3 replies to this topic

[vinny]

Hi all,
I'm new to this forum. thanks for this great resource.
I'm working on dna methylation and after repeated trials my pcr doesnt work. I am using chemicon kit. I am using the dna extracted from the fresh tissue samples.

the wild type unmodified dna samples work good but the modified dna with the methylation specific primers doesnt work.

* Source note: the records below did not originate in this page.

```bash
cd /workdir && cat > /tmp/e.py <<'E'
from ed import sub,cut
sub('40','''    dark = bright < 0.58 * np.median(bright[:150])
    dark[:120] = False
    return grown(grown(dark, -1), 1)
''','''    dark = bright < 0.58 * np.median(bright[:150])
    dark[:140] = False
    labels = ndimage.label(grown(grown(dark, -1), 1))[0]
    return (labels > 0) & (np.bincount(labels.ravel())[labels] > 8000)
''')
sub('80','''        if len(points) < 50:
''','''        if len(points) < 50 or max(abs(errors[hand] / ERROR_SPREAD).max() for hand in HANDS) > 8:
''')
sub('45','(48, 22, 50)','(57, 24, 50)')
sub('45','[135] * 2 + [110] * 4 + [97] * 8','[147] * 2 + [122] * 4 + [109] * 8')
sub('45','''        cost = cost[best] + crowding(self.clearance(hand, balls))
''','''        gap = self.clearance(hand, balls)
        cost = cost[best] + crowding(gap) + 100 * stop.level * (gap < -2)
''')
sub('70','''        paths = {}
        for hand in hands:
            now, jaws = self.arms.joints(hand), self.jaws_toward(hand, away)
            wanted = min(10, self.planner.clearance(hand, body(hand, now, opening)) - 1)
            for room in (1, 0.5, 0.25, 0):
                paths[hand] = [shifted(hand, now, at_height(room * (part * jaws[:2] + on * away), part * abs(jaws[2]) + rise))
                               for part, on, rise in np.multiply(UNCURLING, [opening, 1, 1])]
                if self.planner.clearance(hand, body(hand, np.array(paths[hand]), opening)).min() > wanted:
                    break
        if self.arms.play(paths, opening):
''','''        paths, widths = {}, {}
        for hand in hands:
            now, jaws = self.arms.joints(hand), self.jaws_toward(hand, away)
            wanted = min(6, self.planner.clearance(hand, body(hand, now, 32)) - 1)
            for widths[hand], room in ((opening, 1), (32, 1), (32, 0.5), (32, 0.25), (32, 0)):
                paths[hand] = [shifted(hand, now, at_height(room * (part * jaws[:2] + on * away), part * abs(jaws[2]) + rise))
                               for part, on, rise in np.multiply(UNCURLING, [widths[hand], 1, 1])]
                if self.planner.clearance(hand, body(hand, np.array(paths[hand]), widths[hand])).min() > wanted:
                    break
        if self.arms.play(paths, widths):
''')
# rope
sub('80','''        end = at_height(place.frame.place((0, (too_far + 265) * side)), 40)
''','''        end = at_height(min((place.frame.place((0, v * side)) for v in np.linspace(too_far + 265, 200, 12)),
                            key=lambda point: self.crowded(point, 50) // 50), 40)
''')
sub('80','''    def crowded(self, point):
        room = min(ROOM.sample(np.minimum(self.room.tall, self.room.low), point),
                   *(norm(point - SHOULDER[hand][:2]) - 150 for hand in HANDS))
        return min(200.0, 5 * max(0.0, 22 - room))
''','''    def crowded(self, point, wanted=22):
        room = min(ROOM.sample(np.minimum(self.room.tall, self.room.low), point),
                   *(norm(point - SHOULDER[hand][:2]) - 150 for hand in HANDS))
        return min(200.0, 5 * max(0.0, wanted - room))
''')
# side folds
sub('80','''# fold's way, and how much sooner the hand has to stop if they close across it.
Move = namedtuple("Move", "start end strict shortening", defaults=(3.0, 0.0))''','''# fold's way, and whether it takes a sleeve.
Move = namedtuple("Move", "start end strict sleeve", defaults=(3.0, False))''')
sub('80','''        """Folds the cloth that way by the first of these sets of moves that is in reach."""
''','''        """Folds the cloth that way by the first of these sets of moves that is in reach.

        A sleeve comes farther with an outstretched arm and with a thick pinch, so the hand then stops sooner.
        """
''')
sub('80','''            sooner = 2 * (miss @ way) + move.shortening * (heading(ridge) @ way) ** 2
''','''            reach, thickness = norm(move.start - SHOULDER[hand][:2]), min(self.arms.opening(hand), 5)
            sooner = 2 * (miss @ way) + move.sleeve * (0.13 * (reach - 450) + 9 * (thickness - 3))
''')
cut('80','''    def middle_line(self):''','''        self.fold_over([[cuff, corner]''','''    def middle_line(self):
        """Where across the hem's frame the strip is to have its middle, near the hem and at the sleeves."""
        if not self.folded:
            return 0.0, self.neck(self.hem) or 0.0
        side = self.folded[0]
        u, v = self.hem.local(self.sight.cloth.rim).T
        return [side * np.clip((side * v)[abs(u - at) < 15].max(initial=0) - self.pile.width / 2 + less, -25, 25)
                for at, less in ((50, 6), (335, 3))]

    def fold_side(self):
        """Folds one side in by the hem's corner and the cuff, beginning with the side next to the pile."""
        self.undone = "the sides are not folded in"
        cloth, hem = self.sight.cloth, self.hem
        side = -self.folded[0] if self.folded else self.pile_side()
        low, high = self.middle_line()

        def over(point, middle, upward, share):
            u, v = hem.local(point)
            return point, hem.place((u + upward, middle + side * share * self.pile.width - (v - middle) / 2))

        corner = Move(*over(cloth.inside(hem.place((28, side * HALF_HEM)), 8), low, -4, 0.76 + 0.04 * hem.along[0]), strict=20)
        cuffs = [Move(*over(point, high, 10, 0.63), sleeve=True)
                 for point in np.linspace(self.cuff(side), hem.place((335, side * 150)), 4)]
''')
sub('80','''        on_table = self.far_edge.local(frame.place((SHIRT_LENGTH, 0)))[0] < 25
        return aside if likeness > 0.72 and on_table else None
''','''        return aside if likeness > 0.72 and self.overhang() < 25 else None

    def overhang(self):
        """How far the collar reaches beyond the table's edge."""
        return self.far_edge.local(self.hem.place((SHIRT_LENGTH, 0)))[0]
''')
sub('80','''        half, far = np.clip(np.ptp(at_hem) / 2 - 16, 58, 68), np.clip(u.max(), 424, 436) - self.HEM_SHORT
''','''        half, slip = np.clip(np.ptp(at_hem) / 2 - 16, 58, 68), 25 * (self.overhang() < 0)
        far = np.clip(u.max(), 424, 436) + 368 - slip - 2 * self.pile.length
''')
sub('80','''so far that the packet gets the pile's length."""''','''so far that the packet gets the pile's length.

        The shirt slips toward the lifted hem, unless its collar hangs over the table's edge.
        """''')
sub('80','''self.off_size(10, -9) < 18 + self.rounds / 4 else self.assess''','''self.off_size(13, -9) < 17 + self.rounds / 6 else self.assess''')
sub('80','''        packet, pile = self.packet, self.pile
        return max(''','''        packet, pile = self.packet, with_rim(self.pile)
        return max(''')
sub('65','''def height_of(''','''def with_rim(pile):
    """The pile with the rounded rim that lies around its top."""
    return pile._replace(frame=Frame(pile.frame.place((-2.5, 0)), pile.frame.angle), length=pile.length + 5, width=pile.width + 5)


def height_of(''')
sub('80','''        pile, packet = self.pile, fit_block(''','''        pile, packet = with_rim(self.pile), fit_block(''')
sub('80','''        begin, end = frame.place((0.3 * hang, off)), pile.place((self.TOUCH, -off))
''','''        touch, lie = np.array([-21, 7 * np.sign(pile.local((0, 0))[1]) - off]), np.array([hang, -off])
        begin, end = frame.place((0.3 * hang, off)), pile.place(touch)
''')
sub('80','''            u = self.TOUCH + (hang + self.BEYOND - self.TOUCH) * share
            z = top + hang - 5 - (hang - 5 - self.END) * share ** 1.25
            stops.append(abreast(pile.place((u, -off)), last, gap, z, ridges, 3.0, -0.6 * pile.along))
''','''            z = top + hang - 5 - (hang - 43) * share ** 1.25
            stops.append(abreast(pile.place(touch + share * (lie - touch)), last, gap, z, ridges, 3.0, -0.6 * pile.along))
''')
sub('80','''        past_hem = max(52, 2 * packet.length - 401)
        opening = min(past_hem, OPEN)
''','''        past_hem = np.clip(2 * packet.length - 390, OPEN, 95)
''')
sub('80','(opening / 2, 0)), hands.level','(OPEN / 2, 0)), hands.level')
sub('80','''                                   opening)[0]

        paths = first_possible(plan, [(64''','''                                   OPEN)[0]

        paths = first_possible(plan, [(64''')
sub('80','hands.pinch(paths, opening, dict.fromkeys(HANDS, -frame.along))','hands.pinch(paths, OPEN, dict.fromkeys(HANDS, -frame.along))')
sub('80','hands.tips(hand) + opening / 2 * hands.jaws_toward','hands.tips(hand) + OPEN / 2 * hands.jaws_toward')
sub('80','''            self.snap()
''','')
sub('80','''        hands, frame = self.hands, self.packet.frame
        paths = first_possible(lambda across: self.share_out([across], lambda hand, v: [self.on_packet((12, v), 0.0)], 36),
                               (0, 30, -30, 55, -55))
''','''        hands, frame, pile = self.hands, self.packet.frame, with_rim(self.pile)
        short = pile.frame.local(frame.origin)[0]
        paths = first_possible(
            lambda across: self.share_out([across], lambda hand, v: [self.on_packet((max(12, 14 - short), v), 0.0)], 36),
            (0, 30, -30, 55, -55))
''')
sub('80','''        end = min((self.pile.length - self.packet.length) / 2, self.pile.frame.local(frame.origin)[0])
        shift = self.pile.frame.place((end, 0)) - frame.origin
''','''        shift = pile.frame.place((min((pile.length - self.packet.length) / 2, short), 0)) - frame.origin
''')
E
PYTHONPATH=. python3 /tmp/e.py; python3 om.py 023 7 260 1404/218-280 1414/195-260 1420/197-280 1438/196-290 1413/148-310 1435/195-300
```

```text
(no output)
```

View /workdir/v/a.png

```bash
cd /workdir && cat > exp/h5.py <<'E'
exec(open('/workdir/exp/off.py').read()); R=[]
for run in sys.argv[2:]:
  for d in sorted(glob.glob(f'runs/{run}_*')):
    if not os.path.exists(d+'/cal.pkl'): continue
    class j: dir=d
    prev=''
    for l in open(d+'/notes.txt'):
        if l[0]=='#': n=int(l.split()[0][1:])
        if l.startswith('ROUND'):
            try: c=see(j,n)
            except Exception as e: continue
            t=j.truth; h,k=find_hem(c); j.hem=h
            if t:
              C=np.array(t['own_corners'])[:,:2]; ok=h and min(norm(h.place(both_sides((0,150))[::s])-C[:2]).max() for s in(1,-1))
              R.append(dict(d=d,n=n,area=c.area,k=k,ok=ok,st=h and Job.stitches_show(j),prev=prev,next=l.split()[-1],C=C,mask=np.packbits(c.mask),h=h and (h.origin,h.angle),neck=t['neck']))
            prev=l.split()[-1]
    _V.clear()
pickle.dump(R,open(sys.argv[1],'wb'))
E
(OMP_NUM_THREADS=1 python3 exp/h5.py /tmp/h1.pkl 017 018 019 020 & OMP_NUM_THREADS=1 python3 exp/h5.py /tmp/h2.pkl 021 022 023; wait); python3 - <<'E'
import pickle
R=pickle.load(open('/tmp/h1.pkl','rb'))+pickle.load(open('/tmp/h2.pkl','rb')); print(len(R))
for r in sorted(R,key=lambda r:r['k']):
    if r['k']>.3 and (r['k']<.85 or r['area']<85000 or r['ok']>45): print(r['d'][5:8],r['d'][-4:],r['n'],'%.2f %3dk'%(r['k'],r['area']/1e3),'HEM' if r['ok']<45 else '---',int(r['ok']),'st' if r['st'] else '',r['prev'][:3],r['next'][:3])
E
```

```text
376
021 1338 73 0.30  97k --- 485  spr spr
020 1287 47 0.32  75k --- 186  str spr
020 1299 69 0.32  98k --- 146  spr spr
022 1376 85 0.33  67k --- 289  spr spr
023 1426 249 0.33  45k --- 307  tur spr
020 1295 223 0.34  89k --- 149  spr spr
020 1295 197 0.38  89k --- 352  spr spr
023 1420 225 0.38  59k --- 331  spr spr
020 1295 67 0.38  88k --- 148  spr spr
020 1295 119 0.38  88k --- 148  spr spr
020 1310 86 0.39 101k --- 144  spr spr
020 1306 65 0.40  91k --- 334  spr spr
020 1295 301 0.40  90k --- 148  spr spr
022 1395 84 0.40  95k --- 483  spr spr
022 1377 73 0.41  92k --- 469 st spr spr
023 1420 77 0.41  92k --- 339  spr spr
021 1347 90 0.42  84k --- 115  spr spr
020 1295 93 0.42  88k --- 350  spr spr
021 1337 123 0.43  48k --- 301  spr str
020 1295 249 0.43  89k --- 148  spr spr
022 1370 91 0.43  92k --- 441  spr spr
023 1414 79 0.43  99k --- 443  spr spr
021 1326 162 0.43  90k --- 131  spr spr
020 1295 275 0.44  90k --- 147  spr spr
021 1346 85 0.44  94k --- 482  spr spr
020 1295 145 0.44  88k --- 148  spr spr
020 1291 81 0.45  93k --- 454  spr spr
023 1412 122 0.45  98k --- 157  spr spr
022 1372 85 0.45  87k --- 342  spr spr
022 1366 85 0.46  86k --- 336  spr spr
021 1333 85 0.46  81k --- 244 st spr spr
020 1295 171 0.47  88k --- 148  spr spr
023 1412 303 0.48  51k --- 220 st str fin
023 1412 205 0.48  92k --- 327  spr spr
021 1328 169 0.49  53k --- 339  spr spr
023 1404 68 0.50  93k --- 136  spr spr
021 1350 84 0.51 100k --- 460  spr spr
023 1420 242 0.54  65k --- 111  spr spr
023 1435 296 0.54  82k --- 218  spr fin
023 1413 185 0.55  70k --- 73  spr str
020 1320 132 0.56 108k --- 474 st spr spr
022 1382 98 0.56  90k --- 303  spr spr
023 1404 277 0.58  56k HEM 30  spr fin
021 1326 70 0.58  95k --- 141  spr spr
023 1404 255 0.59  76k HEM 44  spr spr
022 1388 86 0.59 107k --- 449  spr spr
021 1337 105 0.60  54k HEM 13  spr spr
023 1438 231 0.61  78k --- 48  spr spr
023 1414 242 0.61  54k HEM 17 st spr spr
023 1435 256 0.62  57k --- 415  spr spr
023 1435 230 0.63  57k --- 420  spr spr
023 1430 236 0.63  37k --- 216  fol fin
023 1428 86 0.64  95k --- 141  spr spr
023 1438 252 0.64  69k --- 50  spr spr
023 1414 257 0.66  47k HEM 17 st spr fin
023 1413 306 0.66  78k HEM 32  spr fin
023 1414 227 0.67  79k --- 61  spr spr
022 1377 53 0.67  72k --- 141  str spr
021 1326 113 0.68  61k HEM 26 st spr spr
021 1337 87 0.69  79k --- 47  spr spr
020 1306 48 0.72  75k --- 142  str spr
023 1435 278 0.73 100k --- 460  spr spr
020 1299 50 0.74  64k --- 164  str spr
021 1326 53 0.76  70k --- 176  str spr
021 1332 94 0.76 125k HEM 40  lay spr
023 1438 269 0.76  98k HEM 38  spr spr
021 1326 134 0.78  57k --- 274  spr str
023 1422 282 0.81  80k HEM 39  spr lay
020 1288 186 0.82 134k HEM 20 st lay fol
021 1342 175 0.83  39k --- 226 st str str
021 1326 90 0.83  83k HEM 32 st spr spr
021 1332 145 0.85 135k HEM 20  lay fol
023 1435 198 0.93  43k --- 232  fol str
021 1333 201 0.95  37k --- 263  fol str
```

one thing I noticed is the purity ratios on the spectrometer reading are shown as 20  and sometimes 30. its wiered.
can anyone suggest the best purification method and is it better to purify before or after midification.

appreciate ur help.
thanks.
vinny

Edited by pcrman, 11 October 2004 - 09:40 PM.

[pcrman]

Hi Vinny,

You said you are using Chemicon kit, that is the CpGenome DNA mod kit, right? There are purification reagents coming with the kit. After you finish the protocol, your DNA is purified and ready for PCR with good recovery.  

Quote

one thing I noticed is the purity ratios on the spectrometer reading are shown as 20 and sometimes 30.

What is purity ratios, 280/260? What solution did you use to resuspend your DNA at the last step of modification?

[vinny]

thank you pcrman
yes ur right .iam using the cpGenome modification kit.iam resuspending the dna in TE buffer as recomended. 25 ul for 1ug of starting dna. the purity ratio iam talking about is 260/280.I think there must be something wrong with the machine .
what is the yield you usually get when u use 1ug of DNA.
after talking to the tech support he suggested using reagent 4 .so iam trying that today.let u know of the results soon.
thank you

[pcrman]

You didn't use reagent IV? You should have used it which is some type of carrier probably glycogen.

We don't measure the purity or concentration after modification because it is unnecessary. According to the manual of the kit, 1 ug of starting DNA will yield 40 ng/L modified DNA that is enough for 20 PCRs (use 2 ul of the modified DNA in a 20 ul of PCR reaction).